Sempre ouço as pessoas dizerem: “eu não estou me suportando!” Estive pensando na profundidade dessa fala, que é proferida em momentos de alguma situação que não foi administrada de maneira equilibrada. Esse “eu não estou me suportando” é sintomático e precisa ser observado com mais atenção pelo seu arauto. Vivemos no mundo dos olhos, e somos atraídos pelas coisas, pelos outros, pelas situações...; o produzir é a tônica, o número produzido é insuficiente, meu esposo, minha esposa, meus filhos, eles precisam de coisas; o nosso tempo é consumido em benefício dos outros, isso é muito bom, mas em excesso faz um mal terrível para a saúde emocional! Chega o ponto da pessoa não se suportar. Na concorrência do dia a dia, não há tempo para melhorar o meu interior, o homem não tem mais tempo para a contemplação do seu mundo interior, da Divindade, da família, da poesia etc. Não mais é buscado o equilíbrio emocional, espiritual. Jesus disse: “não andeis ansiosas pela vossa vida, quando que haveis de comer ou beber, nem pelo vosso corpo quanto que haveis de vestir... observai as aves do céu: não semeiam, não colhem, nem ajuntam em celeiros; Contudo vosso pai celeste as sustenta” (Mt 6.25,26). A preocupação, a ansiedade rouba a paz e escraviza seres humanos, destruindo relacionamentos preciosos. Por que há violência em todos os lugares? Briga-se por qualquer motivo, desde um pequeno susto no trânsito a um prato colocado sobre a mesa após a refeição, em vez de colocar na pia. Tudo leva casais e filhos, parentes e vizinhos à briga.

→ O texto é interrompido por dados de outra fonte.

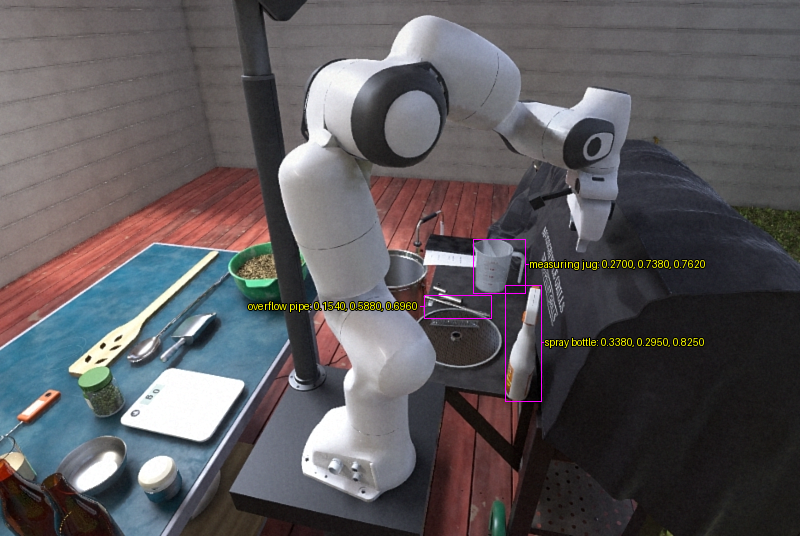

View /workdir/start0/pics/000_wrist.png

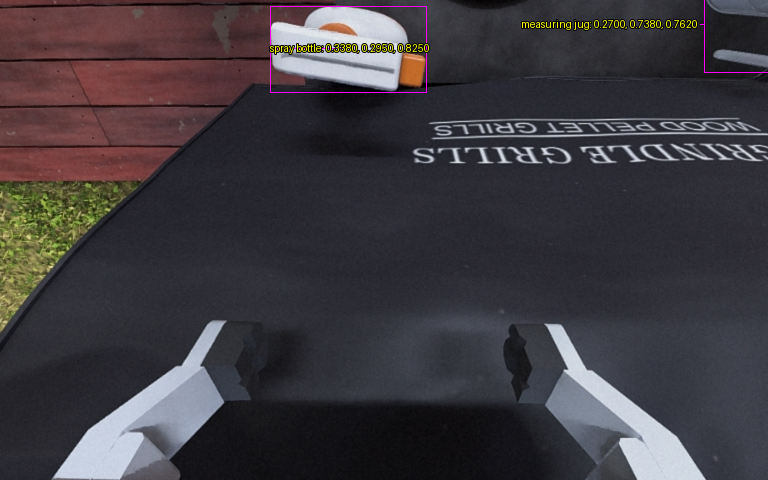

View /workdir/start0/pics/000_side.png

O desprezo pela qualidade de vida interior abrange todas as faixas-etárias da vida do homem moderno. Atinge o idoso, o adulto e também o moço... O idoso não suporta a vida, não sabe viver a beleza e a ternura na velhice, nunca aprendera a viver o si mesmo. O que mais é visto, são idosos depressivos, sem perspectiva de vida, sentindo inútil, sentindo como objeto de depósito, simplesmente descartável. Apelando a todos que conceda um pouco de atenção. Passa-se a juventude e a idade madura buscando paz e harmonia nas coisas, nas conquistas de patrimônio, nas empreitadas acadêmicas, mas jamais é gasto tempo buscando uma harmonia interior. Como diz o poeta “o tempo não pára”, como ele não pára chega-se à velhice e na última fase da vida é tirada do homem aquilo que mais ama. Tira o trabalho, o cônjuge, os filhos saem para os seus vôos. O que sobra para o dia-a-dia? Sobra apenas a alma. As pessoas têm aprendido a viverem consigo durante o decorrer da vida? Por certo a maioria não aprendera a arte, a sabedoria de viver bem consigo mesma, quando não tem elementos externos que os satisfaçam.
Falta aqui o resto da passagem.